You can say that Tiktok is destroying our attention spaces, and yet viewers around the world are allocating to see a direct monotonous livestre from a Swedish television station that they have never heard of. Time for the great migration of hawthorn.
For thousands of years, Moose has crossed the River ångerman every spring, traveling in a warm summer habitat. But since 2019, the whole world can look together for three weeks while Sweden’s SVT broadcaster broadcasts its internet migration flow, using over 30 cameras to capture all slow actions.
For the most part, Livestream shows quiet scenes of forests and rivers, and if you are lucky, you can just see a passing wall, without happiness without knowledge of its international superstar. Just just a hawthorn, treading together without care in the world.
Most of the time, the stream is almost silent. Other times, you will hear the gust of wind and birds. Nice nicely, even if you forget that you have left the Livestream tab open on your computer and get jumpscared from a flock of creatures thousands of miles away.
While a Swedish student said AP: “I feel at ease, but at the same time I’m like,” Oh, there is a hawthorn. Oh, what if there is a hawthorn? I can’t go to the toilet! “”
Even overnight, the stream continues. Lack of sunlight, be cursed – night vision cameras will make sure to see every last part of the hawthorn content. However, the strict black and white image evokes “Blert magician project” more than National Geographic.
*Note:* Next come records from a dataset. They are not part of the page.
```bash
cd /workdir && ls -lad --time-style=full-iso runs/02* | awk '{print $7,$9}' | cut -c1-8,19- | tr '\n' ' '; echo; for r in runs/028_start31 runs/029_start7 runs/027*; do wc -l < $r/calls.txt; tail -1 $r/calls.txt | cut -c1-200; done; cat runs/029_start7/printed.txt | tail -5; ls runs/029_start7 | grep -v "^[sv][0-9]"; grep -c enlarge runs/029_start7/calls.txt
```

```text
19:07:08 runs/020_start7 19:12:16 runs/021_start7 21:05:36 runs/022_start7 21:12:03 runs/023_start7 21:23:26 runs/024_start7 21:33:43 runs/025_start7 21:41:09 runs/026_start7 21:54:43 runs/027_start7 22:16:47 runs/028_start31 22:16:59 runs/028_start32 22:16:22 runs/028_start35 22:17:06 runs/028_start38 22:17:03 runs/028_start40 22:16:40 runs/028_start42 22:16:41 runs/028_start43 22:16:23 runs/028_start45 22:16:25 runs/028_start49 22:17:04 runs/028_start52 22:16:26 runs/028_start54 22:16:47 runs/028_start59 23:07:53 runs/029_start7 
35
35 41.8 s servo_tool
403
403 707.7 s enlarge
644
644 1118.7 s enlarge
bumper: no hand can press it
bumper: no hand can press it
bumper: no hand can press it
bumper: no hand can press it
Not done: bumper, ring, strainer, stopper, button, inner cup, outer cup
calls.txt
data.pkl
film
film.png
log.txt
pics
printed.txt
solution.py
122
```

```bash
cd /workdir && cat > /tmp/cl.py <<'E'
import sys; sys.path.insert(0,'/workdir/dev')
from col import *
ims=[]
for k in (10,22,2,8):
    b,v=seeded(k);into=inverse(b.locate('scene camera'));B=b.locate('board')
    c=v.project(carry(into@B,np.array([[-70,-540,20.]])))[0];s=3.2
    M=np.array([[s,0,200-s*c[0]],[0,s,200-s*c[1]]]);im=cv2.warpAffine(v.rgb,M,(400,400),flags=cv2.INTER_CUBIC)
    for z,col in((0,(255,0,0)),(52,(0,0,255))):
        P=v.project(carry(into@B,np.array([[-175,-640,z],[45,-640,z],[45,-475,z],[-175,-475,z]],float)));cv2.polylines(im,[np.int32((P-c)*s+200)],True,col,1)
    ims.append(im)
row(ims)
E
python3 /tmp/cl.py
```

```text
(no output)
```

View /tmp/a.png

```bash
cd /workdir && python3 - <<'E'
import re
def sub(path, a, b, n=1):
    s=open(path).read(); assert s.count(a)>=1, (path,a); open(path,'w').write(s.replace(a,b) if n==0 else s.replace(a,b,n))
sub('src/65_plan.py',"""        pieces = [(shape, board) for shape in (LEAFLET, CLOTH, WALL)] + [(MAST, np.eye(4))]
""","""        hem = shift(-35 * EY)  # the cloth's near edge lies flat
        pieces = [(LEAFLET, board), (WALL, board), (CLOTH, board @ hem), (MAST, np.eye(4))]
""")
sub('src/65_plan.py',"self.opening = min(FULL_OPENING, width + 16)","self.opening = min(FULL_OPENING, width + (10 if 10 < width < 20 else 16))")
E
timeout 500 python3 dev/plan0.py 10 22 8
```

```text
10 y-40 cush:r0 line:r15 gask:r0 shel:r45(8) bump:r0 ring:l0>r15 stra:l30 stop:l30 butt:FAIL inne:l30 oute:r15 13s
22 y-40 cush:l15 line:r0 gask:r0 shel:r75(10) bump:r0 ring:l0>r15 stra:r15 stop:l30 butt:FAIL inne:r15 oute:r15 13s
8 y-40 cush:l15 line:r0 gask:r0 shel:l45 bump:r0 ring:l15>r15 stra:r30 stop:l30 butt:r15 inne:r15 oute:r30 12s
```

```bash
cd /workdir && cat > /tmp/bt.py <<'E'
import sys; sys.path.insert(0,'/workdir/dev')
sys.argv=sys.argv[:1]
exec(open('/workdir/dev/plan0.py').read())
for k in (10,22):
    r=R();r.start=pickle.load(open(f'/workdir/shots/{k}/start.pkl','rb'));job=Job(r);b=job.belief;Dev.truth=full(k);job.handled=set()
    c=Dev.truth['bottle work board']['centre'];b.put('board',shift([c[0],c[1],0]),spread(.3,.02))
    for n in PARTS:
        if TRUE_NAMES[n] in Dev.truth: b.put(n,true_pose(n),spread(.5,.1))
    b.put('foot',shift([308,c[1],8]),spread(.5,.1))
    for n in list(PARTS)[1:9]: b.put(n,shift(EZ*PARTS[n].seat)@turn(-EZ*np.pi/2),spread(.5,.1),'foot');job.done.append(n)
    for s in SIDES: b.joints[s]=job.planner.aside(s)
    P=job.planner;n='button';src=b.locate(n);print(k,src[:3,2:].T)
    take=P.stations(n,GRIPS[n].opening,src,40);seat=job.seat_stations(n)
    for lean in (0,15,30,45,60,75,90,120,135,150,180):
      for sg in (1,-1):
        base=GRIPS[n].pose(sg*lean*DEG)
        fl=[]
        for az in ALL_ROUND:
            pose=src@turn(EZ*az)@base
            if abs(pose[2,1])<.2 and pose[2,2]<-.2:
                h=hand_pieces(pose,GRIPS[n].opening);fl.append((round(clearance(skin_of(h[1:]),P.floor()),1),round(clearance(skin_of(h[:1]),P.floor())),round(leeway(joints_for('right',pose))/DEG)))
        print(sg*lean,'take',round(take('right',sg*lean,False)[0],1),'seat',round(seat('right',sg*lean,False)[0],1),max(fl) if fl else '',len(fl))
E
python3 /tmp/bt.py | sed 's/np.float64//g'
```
But a spooky look of hawthorn is still a look of the bow.
Last year, 9 million viewers allocated to the SVT Moose course. By comparison, the Discovery Channel shark week without more than 22 million viewers in 2023. Considering that SVT is simply transmitting direct sources of nature with a 15 -person staff, this is a very impressive comparison.
What makes this kind of direct lifestyle so convincing is that it is so drastic different from what we are normally exposed online. Your ticketing food shows you a bitten size videos, so suitable for your interests that it is difficult to look away. YouTubers strictly edit their videos to keep us engaged as long as possible.
But Moose doesn’t want anything from us. They don’t even know that we are here, cheering them.